Снова воцарилось спокойствие. Издалека до нас долетает шум машин с автострады. У ботинок Алаа, который по-прежнему лежит, отрывается подошва.
В перерывах между стычками становится скучно. Ребята курят, болтают. Теперь, когда показалось солнце, стало потеплее. Мы спускаемся в штаб и спокойно пьем чай с Хасаном, Имадом и другими. Мать Фади напекла очень вкусных empanadillas с сыром и мясом. Мы едим, запивая их обжигающим чаем. Неописуемое наслаждение! Тепло растекается по всему телу, и оно наконец-то расслабляется.
После чая возвращаемся домой. Горячий душ — восхитительно! Выхожу из душа, а Райеда нет. Неприятный сюрприз! Чувствую себя воздушным шариком, из которого выкачали воздух. Насколько сильно было напряжение, начинаешь ощущать, только когда оно схлынет.

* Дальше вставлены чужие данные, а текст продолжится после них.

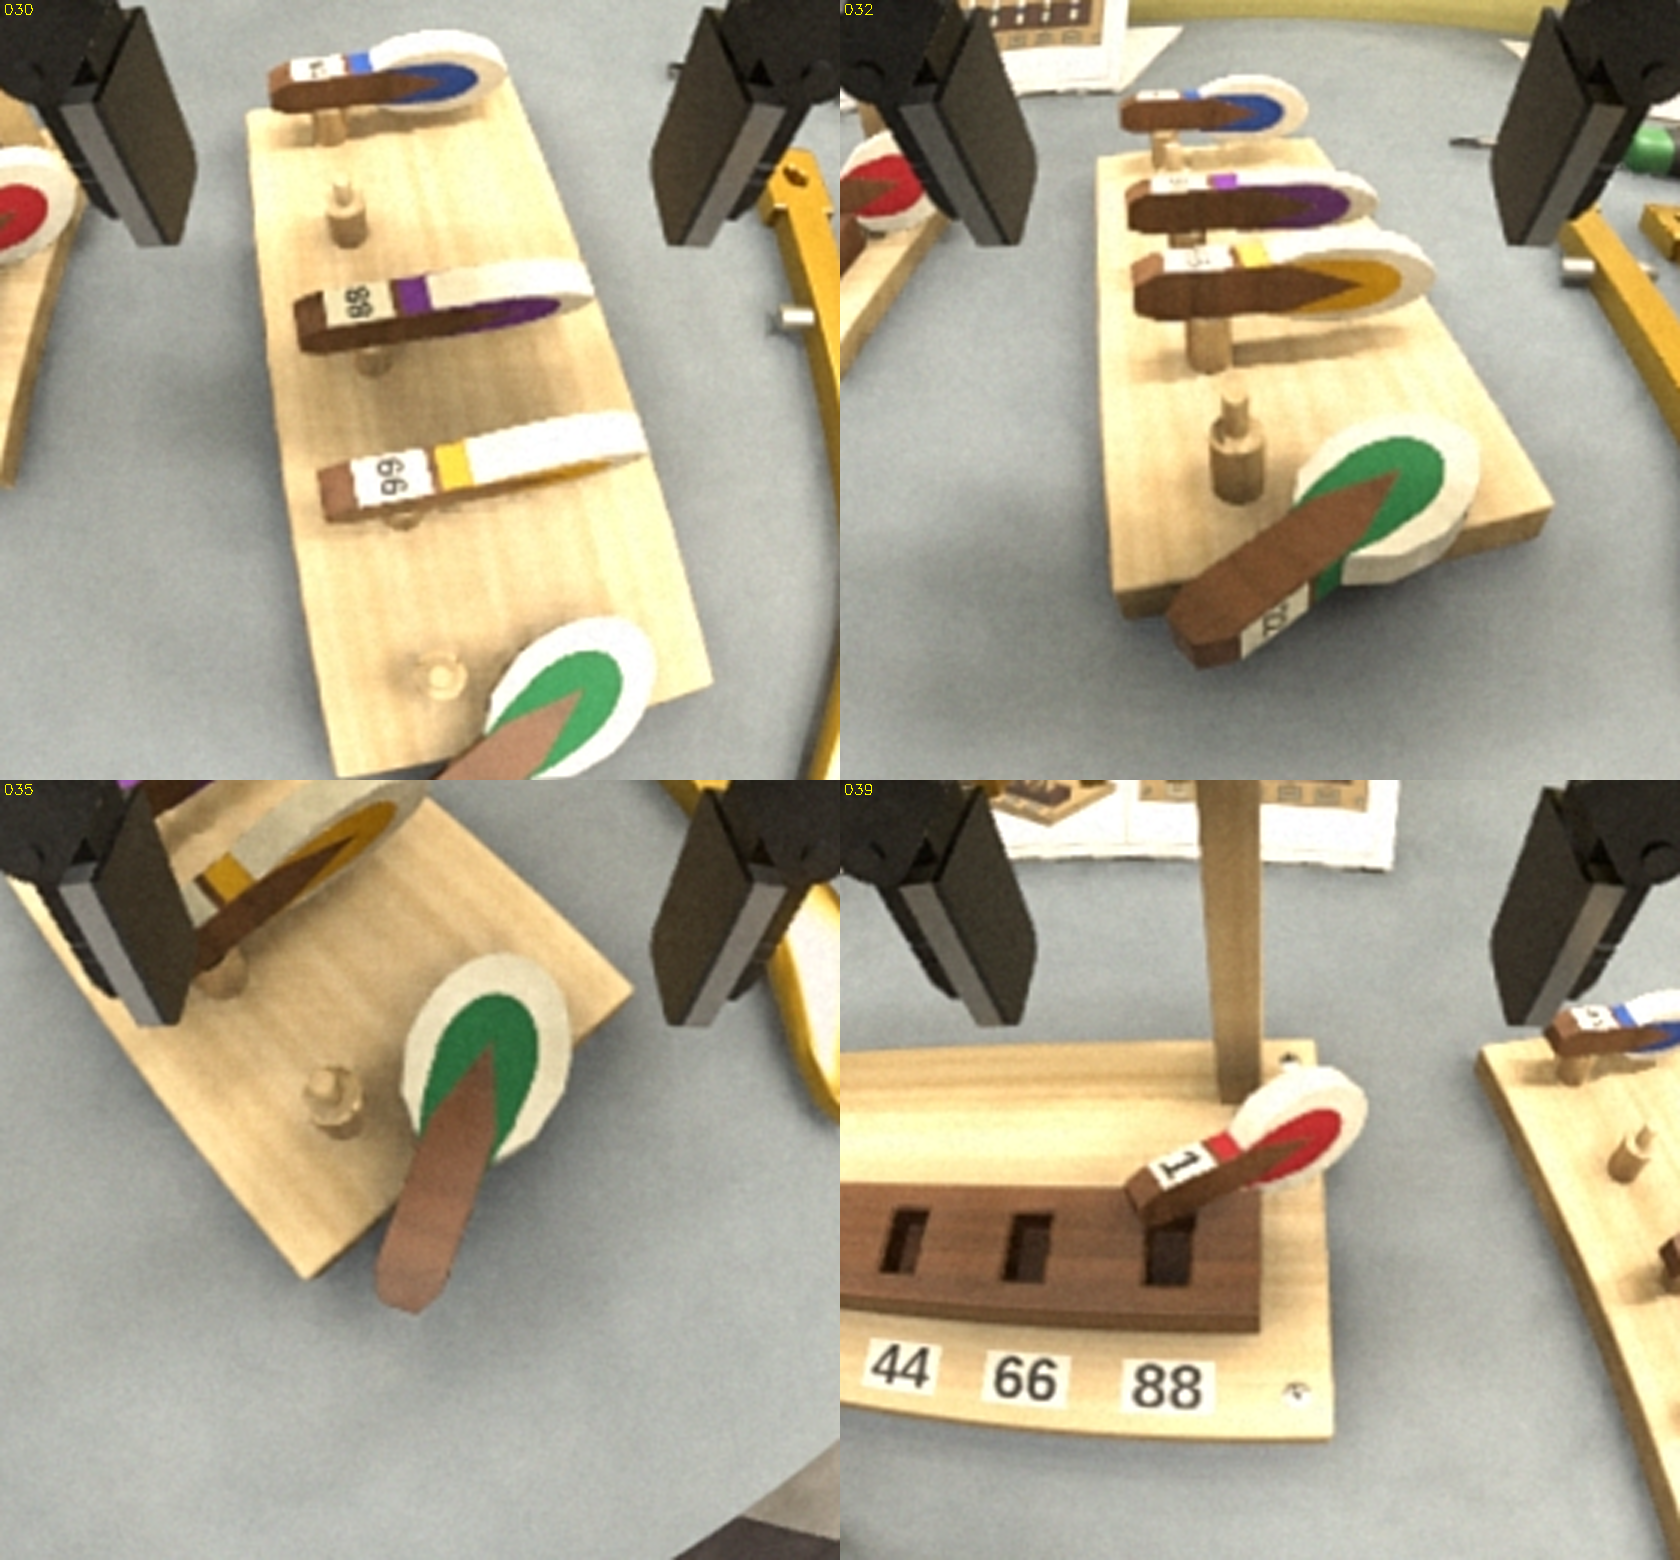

На улице опять шарахнуло. Немного спустя возвращается Райед. Один из бойцов был ранен, похоже, пуля попала в руку. Он описывает такую сцену: парнишка лет восьми спокойно шагает по опасной стороне улицы, а вокруг идет чудовищная пальба со всех сторон.
Такова солдатская жизнь: спать, есть, чистить оружие, стоять на часах и время от времени сражаться. Бездна терпения и скуки ради нескольких ярких часов, которые могут закончиться ранением, а могут — и смертью.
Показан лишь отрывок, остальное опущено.